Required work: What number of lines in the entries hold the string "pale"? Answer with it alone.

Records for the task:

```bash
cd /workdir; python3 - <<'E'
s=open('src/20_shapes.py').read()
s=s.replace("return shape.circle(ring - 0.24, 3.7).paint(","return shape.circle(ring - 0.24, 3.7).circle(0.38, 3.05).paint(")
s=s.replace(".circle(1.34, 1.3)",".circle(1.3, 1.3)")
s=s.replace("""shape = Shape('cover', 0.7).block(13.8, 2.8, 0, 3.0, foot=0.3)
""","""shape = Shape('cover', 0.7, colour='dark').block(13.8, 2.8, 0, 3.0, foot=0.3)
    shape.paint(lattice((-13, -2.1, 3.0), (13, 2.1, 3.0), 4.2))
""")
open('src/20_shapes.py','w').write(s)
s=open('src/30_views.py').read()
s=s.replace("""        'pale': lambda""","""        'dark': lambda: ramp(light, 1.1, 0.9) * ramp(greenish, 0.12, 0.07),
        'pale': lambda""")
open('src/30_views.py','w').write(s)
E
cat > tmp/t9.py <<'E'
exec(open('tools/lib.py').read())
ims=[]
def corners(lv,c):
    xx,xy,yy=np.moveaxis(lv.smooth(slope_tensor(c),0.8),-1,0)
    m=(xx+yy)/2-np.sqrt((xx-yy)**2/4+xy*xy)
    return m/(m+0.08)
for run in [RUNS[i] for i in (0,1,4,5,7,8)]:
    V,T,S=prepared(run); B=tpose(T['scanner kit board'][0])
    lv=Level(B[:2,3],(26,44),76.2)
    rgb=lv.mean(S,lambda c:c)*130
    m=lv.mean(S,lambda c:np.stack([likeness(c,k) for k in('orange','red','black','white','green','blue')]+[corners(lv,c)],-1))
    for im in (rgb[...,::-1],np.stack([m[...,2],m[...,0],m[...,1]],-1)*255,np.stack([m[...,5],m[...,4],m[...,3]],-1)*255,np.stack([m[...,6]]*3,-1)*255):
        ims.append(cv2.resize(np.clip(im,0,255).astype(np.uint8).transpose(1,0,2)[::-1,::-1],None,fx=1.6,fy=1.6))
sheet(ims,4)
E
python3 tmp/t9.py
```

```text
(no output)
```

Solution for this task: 2